Why this matters when you’re the buyer

If you sit on the buyer side of this, picking tools that your team or your firm will depend on for a few years, the Amazon Basics question is now part of vendor selection. For each vendor on your shortlist: what part of their roadmap is on OpenAI’s leaderboard? If you’re rolling Harvey out to your legal team, you’re also evaluating whether OpenAI ships a comparable legal-research product in eighteen months. If you’re standardizing on Cursor for your engineering org, you’re evaluating whether OpenAI’s own code product becomes the default. The answer doesn’t have to be no, but it changes the math: shorter contracts, more skepticism about deep custom integrations, more weight on whether you can swap the underlying model out without rewriting your workflow. The tools that survive this cycle will be the ones whose value isn’t reproducible from a model API and a few months of engineering.

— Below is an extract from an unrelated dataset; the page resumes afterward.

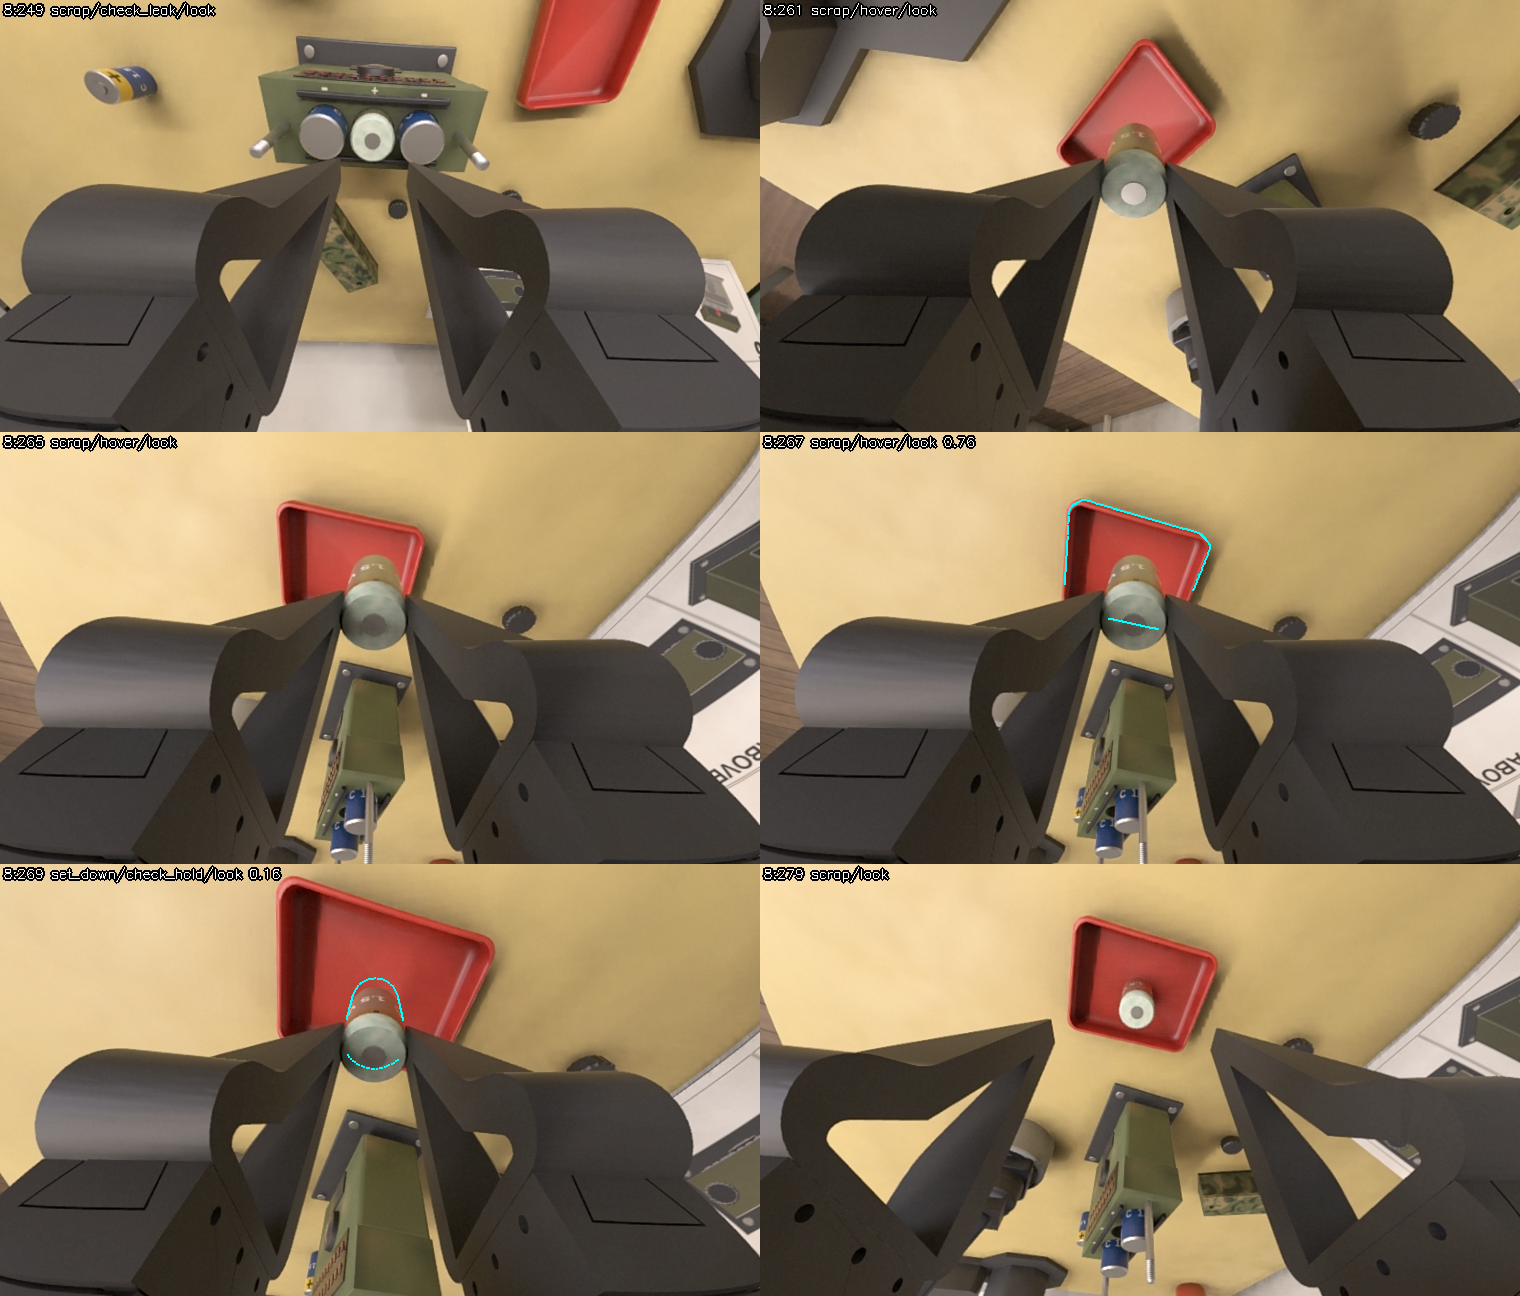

Why this matters when you’re the builder

If you ship a product on top of a model API, you are a third-party seller on someone else’s marketplace. The defenses available to you are the same ones that worked for the small subset of Amazon sellers who didn’t get crushed: own the customer relationship directly so the platform can’t reach them through you, hold proprietary data the platform can’t see, pick categories the platform won’t bother with (regulated workflows, niche verticals, anything that requires on-the-ground sales and integration work), or build on a vendor that has chosen not to compete with you. None of these are easy, and most of them require choosing the harder market on purpose. Most thin wrappers will lose; the ones that don’t will look, from outside, like they made things harder for themselves than they needed to.

What to ask before betting

The questions worth being able to answer before betting on a vendor are different on each side.

For the buyer: if a vendor’s category shows up in a ChatGPT product update next year, what’s the contingency, and does the contract length match how confident the answer is?

For the builder: what part of what you ship can the model provider not reproduce from their own server logs, and if the answer is “not much,” is that a position you can defend, or a runway you’re hoping outlasts them?